If you plan to keep this system around for 3-5 years, consider leaving some room for future upgrade to MS Windows Vista. I was at the AMD/MS Tech Tour last night, and MS made a point to get the word out to system builders that the hardware requirements for Vista are going UP. There are three crucial items:

CPU - any current CPU should be sufficient. It will actually run on a P!!!/600, but only very slowly. Although Vista will support 32-bit and 64-bit, note that the "Longhorn" version of Small Business Server, due in late 2007, will be 64-bit ONLY. There is no deadline for end of 32-bit support for Windows, but the intent is to transition the industry ahead to 64-bit, for which hardware has been available for over 3 years.

Memory - they say 512MB minimum, 1GB recommended. If you know Microsoft, when they say minimum, they mean it. Vista will barely boot with 512MB, just don't count on multitasking.

Video - DirectX 9 support required. To get they full "Aero Glass" effect, 256MB graphics memory, pixel shader 2.0 are needed. This works out to nvidia 5xx0 series or ATI Radeon 9500 and up.

Intel plans to launch Core 2 Duo on July 23, and there are rumors that AMD will have substantial price cuts on their dual core (X2) CPUs on July 24, if you can wait until then. If not, they just had big price drops on the single core CPUs, so now is a good time to get one of those.

Few AM2 mobos have yet been thoroughly reviewed, so I'll go by past experience/reputation.

Pricing d'huevos neuvos:

$130 ABIT KN9 SLI Socket AM2 NVIDIA nForce 570 SLI MCP ATX AMD Motherboard - Retail - midrange board nForce 570 SLI chipset, great layout, good customer service.

$149 AMD Athlon 64 3800+ Orleans 2000MHz HT Socket AM2 Processor Model ADA3800CNBOX - Retail OR
$297 AMD Athlon 64 X2 3800+ Windsor 2000MHz HT Socket AM2 Processor Model ADA3800IAA5CU - Retail (currently overpriced - price cut rumor: $170 after 7/24)

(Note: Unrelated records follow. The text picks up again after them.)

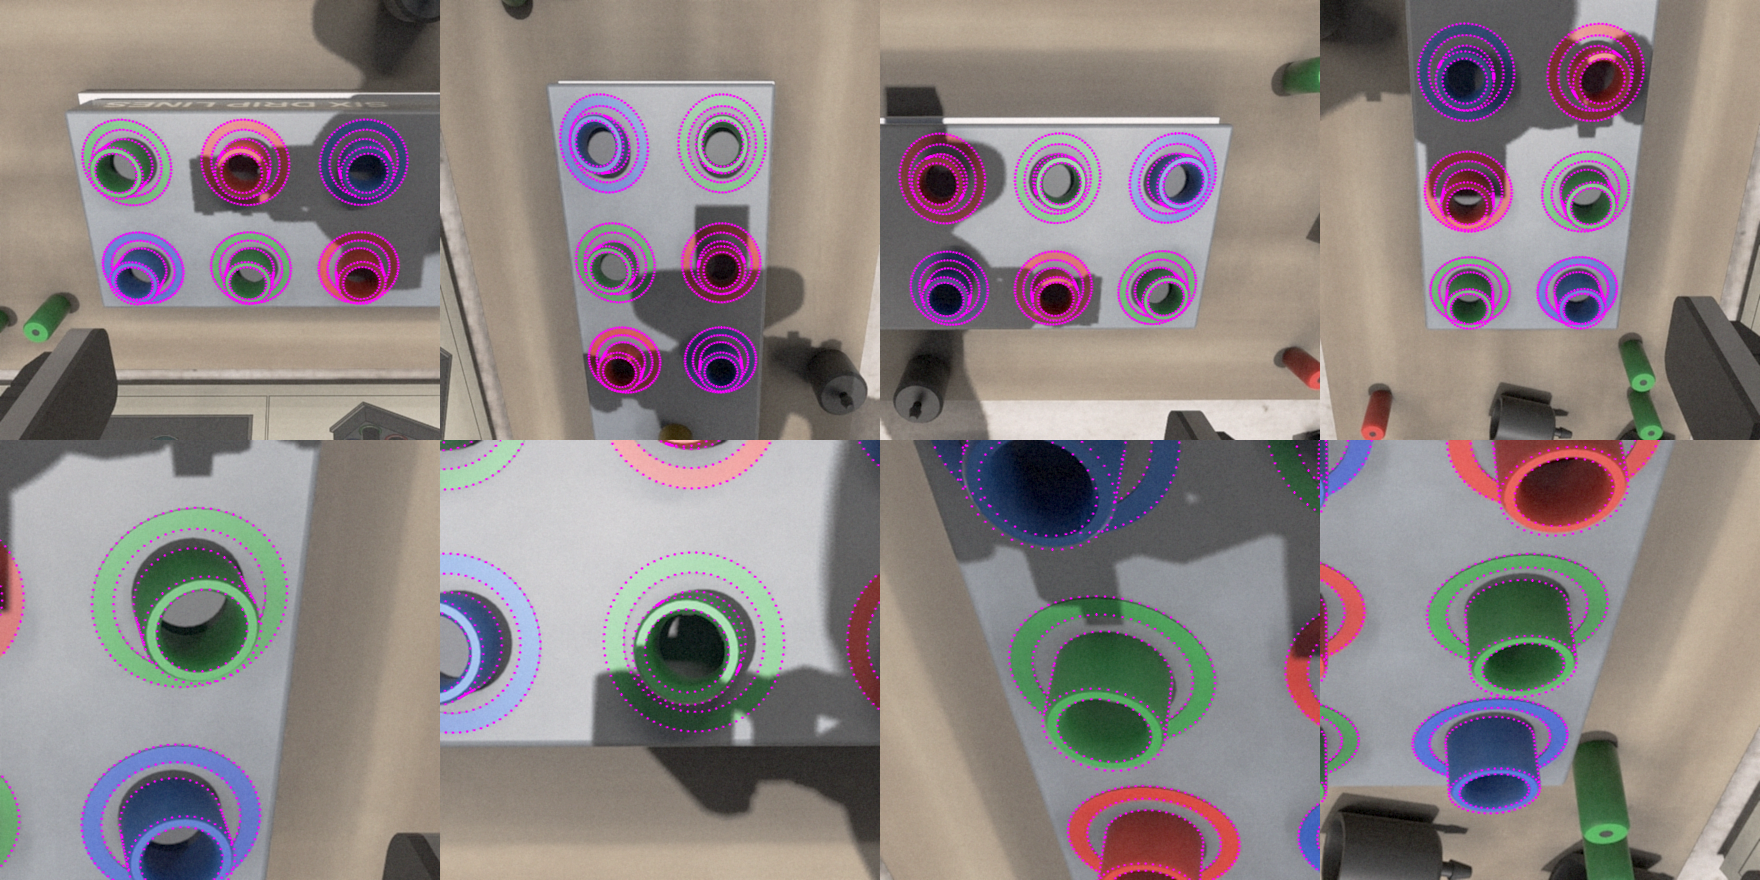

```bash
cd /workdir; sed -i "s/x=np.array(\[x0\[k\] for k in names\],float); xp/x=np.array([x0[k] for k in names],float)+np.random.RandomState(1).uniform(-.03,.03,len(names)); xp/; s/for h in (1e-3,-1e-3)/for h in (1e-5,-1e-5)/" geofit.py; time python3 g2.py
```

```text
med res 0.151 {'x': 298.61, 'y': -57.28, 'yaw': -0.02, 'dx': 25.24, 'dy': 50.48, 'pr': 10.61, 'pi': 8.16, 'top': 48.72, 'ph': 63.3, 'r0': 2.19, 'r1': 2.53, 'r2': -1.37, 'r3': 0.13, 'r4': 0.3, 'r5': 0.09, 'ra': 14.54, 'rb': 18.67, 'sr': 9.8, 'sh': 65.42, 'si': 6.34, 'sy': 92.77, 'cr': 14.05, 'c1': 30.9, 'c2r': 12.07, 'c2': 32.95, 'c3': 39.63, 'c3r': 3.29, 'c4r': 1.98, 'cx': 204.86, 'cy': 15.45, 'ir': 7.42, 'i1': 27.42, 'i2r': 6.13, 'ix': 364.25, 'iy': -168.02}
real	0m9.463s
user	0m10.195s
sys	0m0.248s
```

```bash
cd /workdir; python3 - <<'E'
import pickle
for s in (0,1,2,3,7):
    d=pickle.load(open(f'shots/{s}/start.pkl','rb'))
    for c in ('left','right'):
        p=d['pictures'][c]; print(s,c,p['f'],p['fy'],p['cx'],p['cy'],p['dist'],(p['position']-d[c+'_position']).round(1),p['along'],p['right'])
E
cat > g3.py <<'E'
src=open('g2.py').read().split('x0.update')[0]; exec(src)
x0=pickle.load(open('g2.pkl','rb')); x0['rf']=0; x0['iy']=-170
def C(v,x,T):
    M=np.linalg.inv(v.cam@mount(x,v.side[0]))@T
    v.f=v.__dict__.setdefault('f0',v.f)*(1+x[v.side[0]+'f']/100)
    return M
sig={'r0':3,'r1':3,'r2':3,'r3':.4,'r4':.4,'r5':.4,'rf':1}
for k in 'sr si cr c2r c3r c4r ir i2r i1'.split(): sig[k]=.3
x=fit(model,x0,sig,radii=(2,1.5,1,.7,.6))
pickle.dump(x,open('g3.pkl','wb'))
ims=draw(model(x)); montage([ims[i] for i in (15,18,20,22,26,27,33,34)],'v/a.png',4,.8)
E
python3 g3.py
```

$285 mushkin eXtreme Performance 2GB (2 x 1GB) 240-Pin DDR2 SDRAM DDR2 800 (PC2 6400) Unbuffered Dual Channel Kit System Memory Model 996523 - Retail

$170 (- $30 MIR) eVGA 256-P2-N554-AX Geforce 7600GT 256MB GDDR3 PCI Express x16 Video Card - Retail - this is a midrange card, at the sweet spot for performance/price. eVGA and BFG have the best customer support.
OR, if you need to save a few $$,
$110 (- $10 MIR) eVGA 256-P2-N541-TX Geforce 7600GS 256MB 128-bit GDDR2 PCI Express x16 Video Card - Retail

At this pricing, it doesn't make much sense to get a 6600, which has been sitting on the shelf for many months.
« Last Edit: Jun 21, 2006, 12:26 AM by Neon »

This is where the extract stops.